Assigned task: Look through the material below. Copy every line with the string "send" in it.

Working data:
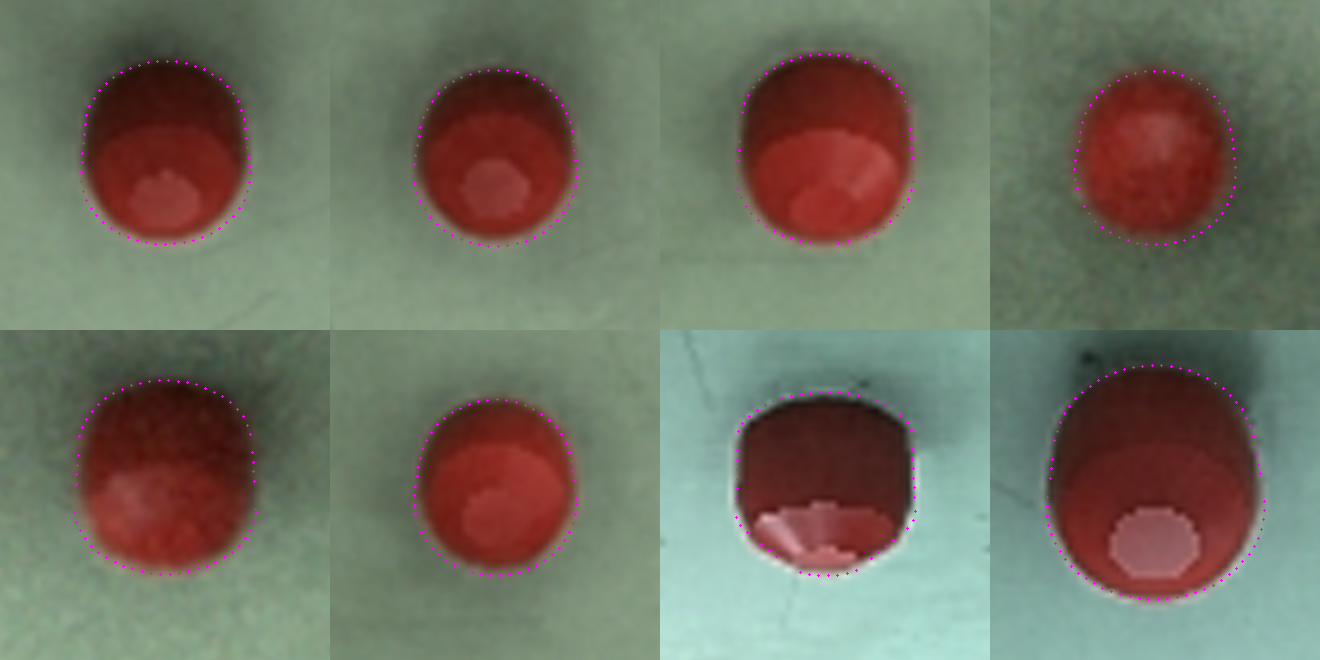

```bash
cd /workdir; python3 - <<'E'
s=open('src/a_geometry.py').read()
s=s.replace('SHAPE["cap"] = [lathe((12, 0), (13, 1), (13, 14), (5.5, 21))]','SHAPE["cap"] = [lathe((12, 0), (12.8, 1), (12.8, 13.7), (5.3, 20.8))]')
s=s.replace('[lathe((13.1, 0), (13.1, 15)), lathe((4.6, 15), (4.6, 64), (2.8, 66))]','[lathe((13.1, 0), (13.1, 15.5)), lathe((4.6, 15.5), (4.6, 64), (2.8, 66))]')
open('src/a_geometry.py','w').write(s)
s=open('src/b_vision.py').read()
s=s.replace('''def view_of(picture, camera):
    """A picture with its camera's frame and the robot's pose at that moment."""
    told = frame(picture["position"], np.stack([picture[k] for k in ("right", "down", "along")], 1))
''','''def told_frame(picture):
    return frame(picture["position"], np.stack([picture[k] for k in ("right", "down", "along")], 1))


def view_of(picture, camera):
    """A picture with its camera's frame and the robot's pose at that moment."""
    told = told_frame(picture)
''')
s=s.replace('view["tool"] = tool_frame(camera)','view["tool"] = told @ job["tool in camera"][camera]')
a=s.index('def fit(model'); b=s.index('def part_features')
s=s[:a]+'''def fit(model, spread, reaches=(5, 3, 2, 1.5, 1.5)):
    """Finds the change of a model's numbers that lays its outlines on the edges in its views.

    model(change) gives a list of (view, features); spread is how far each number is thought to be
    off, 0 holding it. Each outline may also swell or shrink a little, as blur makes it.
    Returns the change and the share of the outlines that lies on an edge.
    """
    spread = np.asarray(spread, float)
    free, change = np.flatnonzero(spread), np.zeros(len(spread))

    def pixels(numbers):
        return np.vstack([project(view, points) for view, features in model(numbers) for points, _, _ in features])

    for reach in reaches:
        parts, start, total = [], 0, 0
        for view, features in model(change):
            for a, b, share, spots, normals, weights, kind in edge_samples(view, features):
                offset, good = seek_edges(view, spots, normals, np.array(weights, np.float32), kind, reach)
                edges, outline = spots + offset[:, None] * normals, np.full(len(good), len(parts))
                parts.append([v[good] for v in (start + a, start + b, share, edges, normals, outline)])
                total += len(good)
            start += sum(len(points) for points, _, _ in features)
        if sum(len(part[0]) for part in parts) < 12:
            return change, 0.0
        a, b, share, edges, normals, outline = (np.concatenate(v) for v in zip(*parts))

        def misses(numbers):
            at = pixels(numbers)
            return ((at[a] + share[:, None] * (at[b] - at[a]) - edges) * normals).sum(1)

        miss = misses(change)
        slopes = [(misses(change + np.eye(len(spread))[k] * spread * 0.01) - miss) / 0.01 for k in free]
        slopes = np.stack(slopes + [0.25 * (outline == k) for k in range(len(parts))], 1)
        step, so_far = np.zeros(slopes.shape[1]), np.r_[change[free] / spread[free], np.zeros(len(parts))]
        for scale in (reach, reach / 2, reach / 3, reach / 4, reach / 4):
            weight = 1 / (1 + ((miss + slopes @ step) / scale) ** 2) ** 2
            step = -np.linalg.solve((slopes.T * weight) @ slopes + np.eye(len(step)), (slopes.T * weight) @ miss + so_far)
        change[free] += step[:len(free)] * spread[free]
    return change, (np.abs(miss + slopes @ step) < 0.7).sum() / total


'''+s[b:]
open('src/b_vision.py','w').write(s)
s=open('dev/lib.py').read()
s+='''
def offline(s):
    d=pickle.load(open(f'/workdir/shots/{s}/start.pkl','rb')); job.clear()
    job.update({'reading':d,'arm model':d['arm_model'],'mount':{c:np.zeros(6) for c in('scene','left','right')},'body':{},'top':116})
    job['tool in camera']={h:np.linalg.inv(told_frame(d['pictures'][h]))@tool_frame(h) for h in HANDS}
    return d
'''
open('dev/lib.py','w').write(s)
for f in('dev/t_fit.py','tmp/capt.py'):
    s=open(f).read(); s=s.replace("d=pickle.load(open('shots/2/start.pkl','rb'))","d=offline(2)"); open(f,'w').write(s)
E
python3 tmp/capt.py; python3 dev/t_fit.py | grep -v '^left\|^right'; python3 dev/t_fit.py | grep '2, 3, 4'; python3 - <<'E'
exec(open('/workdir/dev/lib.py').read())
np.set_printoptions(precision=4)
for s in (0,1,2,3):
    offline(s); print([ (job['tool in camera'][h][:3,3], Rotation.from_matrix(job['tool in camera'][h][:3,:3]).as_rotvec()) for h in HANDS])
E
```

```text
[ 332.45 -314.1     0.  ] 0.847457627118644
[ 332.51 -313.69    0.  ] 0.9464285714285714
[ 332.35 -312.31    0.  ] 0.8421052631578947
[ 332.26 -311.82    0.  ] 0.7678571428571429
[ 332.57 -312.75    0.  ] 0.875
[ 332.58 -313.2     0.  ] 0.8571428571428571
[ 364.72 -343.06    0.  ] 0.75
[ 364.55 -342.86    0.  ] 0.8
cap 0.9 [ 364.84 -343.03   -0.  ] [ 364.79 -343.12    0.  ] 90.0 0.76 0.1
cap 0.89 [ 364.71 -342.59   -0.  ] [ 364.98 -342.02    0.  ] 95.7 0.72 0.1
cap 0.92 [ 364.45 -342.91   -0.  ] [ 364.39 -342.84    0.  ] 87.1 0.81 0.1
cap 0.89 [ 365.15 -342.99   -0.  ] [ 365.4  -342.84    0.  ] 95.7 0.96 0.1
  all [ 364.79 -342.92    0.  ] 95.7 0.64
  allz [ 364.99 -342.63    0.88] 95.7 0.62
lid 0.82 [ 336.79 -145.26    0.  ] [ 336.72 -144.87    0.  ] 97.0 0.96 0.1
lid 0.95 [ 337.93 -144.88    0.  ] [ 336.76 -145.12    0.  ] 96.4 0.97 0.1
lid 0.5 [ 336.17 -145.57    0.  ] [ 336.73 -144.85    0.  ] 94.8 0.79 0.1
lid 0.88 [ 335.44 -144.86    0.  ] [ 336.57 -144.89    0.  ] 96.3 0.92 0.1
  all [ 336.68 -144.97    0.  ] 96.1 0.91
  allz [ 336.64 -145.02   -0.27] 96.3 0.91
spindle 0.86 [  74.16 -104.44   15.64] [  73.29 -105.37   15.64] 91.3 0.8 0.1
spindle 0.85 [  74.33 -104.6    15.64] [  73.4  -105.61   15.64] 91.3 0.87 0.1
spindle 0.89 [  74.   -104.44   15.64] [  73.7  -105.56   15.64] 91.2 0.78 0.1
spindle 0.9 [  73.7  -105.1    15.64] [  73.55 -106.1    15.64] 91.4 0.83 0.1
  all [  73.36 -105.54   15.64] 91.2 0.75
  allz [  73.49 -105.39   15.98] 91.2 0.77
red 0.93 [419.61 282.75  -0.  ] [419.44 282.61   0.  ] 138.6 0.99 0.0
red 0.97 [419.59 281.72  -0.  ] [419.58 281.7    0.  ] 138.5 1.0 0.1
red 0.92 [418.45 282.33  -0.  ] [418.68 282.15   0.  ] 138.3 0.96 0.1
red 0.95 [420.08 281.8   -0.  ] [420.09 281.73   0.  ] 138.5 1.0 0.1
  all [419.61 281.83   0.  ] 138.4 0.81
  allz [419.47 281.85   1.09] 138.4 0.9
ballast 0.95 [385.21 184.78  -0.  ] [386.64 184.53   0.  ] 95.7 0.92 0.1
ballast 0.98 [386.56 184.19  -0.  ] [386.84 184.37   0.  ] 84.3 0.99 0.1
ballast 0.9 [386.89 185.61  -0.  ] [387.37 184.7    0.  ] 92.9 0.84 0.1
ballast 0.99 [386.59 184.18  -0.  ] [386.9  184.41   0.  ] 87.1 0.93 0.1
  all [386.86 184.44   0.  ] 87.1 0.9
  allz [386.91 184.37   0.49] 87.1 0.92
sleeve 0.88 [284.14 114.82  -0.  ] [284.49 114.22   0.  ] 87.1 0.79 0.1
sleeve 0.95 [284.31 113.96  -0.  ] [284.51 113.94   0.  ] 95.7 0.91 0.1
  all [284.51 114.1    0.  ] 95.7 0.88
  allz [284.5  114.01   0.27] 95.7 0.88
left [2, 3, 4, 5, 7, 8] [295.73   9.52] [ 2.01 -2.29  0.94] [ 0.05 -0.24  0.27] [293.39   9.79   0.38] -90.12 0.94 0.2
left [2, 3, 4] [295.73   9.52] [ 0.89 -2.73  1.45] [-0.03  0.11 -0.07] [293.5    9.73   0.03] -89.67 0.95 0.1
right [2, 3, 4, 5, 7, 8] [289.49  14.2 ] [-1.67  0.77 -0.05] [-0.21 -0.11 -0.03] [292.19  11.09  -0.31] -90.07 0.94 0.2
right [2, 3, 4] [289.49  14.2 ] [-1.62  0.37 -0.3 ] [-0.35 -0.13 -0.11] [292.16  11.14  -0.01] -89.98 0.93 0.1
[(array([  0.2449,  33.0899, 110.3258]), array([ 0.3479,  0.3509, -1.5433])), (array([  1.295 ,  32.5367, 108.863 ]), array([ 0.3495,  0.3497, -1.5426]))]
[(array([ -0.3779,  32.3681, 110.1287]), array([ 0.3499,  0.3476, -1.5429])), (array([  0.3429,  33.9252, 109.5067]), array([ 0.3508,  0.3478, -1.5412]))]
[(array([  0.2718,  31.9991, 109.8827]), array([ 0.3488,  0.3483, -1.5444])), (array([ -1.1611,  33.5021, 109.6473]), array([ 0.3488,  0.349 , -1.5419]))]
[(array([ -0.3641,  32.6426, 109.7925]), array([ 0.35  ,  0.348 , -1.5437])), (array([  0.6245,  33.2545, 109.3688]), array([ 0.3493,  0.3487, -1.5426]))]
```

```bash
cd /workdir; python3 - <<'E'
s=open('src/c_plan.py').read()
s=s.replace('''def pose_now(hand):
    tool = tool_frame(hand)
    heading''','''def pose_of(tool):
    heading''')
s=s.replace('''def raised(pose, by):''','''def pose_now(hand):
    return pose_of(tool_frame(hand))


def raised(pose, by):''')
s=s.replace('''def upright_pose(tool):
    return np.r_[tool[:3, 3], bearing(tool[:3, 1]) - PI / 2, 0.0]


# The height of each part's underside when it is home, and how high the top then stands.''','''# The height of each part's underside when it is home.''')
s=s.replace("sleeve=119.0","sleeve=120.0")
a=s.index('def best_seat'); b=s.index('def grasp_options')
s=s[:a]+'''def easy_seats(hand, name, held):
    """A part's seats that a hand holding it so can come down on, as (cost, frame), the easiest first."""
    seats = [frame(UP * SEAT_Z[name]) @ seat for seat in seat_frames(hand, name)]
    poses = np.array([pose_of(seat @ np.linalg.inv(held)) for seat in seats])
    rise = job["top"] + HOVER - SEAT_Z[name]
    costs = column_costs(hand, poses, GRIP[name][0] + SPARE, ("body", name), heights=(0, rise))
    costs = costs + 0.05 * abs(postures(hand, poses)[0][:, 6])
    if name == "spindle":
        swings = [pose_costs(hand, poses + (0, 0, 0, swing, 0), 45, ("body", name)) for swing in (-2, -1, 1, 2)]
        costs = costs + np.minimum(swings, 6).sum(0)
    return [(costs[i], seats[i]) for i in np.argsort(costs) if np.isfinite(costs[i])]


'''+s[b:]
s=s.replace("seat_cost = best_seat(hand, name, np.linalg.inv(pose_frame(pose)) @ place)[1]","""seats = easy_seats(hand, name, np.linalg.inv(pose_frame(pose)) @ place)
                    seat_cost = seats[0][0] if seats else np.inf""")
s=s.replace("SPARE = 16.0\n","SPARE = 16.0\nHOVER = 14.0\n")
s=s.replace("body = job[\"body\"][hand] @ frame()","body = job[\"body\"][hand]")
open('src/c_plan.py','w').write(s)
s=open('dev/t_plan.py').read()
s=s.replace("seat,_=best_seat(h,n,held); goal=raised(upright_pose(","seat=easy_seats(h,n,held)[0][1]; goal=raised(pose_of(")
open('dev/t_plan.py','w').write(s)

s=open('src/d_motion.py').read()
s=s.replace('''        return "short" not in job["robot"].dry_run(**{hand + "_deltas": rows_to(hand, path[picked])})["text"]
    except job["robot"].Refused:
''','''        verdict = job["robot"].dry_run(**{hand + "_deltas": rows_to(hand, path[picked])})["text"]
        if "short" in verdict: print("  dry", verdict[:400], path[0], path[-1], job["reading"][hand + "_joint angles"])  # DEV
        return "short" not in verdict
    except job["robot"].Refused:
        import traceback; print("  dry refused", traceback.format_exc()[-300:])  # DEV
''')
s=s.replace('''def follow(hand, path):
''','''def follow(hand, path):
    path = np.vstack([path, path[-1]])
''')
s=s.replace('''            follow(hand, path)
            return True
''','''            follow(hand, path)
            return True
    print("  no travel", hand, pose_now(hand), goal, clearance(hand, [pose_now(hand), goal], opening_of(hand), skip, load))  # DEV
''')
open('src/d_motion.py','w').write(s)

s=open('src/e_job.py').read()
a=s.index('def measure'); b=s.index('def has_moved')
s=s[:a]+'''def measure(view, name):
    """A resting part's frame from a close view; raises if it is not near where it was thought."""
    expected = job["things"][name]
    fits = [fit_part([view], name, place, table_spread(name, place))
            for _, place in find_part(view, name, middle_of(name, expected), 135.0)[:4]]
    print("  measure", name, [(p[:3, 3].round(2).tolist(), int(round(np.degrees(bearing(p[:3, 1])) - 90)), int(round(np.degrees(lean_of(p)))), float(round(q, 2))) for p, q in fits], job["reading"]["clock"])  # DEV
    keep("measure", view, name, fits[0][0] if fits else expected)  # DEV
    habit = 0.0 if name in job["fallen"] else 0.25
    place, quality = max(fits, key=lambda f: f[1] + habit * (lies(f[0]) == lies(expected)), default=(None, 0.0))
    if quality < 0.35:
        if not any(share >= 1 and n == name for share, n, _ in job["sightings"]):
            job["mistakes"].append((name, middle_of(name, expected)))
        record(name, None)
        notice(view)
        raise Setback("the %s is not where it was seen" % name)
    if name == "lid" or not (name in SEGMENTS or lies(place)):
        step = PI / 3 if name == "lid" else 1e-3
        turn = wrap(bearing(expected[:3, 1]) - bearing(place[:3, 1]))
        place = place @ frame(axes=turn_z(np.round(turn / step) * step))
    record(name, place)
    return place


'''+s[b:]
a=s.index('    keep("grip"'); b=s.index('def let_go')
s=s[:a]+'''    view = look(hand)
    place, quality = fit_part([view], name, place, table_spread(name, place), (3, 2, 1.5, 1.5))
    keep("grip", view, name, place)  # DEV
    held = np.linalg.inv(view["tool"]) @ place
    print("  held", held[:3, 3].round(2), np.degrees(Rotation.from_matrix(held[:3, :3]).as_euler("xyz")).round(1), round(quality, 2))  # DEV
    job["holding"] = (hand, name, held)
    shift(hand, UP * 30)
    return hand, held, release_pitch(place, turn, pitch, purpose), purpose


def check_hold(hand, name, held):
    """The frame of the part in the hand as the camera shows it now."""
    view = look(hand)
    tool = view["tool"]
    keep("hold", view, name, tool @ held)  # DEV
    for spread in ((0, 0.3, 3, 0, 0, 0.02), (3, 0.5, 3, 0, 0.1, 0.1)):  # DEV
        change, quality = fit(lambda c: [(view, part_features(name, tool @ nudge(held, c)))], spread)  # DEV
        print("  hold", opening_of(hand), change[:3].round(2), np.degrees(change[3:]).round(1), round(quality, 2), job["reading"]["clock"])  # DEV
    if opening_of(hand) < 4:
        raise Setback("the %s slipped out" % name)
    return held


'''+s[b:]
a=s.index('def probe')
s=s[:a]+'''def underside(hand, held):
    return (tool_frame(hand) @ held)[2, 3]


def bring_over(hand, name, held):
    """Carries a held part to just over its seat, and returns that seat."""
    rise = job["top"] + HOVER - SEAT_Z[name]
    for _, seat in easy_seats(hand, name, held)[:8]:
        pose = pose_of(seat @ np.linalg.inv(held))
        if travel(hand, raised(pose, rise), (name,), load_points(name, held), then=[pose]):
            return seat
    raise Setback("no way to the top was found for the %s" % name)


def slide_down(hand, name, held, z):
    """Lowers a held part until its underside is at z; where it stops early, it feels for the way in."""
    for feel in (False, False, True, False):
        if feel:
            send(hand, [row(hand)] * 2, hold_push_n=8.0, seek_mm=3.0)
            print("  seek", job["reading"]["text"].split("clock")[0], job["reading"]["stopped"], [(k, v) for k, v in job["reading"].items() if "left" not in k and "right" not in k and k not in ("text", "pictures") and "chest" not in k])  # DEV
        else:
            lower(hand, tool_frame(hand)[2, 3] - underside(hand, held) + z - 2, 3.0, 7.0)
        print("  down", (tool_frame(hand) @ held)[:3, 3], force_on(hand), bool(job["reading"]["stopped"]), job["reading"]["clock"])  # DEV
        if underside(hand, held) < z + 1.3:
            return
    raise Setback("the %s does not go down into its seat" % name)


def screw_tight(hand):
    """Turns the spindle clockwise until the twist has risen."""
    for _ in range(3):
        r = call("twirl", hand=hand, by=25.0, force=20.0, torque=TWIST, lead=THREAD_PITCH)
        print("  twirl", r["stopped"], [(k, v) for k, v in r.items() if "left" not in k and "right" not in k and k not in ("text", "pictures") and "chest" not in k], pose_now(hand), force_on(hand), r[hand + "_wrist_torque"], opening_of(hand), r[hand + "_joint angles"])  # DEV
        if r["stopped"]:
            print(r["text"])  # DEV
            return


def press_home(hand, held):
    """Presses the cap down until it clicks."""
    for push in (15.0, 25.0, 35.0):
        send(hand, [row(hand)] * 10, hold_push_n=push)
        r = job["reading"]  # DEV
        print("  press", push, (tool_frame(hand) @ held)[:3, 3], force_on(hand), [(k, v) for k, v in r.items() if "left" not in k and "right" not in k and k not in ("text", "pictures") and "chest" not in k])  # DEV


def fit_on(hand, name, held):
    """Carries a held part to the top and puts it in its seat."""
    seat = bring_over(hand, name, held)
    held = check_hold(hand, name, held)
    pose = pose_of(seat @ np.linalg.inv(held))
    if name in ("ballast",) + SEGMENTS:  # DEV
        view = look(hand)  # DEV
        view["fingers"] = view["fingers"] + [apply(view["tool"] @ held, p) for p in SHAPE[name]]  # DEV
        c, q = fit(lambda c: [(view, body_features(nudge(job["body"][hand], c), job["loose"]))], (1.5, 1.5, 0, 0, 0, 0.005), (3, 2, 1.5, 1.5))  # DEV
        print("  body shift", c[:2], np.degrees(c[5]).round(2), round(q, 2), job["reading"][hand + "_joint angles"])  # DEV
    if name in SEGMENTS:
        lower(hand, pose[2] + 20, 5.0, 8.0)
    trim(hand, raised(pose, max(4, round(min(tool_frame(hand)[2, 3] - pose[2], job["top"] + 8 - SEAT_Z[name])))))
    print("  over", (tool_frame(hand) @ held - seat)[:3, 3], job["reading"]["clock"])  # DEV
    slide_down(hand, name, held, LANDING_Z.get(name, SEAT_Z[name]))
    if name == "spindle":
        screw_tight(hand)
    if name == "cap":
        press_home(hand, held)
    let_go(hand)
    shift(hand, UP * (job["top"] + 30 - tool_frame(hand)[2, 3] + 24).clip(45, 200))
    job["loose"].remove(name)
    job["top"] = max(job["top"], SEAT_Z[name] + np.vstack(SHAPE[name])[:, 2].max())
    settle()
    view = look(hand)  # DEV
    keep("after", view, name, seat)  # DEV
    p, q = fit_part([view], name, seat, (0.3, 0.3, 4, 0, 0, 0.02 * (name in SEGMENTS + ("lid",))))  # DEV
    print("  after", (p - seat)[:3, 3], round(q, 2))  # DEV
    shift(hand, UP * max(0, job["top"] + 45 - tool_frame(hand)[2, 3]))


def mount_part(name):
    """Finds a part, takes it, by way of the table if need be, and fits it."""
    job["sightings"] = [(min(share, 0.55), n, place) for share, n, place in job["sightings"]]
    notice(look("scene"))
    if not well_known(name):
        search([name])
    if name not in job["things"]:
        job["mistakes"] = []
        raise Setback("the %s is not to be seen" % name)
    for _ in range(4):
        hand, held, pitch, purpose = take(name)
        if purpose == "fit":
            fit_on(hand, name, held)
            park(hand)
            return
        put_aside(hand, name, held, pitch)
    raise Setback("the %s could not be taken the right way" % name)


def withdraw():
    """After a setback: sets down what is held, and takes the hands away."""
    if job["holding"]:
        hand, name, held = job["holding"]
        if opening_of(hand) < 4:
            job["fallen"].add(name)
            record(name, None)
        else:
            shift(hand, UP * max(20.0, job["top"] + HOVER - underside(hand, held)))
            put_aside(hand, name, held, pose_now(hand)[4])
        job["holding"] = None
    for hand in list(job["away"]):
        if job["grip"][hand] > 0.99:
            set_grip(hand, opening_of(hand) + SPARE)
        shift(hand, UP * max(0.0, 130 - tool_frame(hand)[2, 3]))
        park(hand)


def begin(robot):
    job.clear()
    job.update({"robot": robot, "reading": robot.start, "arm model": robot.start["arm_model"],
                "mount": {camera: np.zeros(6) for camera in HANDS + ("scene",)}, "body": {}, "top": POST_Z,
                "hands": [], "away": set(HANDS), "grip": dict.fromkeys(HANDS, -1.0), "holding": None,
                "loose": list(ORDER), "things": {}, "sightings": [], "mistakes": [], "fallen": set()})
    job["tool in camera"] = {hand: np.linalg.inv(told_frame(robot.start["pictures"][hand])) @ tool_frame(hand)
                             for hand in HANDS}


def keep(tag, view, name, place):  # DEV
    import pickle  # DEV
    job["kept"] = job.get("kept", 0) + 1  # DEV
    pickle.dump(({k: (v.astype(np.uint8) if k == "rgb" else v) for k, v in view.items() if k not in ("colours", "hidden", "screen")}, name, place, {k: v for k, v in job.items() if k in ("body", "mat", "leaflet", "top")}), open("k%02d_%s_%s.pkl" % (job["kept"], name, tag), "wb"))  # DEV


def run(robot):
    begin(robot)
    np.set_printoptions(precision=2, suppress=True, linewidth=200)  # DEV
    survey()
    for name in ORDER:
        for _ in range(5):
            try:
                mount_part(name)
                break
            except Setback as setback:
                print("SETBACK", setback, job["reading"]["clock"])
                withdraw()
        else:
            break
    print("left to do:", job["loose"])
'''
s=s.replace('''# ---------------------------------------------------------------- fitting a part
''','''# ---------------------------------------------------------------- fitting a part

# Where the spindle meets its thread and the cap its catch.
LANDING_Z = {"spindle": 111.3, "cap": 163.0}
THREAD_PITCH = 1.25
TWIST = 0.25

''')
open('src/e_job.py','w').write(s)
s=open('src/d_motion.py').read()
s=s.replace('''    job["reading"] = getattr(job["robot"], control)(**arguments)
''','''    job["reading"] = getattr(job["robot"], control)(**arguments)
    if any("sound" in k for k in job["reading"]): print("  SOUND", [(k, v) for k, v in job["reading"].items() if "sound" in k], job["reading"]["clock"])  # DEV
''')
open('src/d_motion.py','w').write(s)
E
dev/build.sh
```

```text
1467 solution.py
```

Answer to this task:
            send(hand, [row(hand)] * 2, hold_push_n=8.0, seek_mm=3.0)
        send(hand, [row(hand)] * 10, hold_push_n=push)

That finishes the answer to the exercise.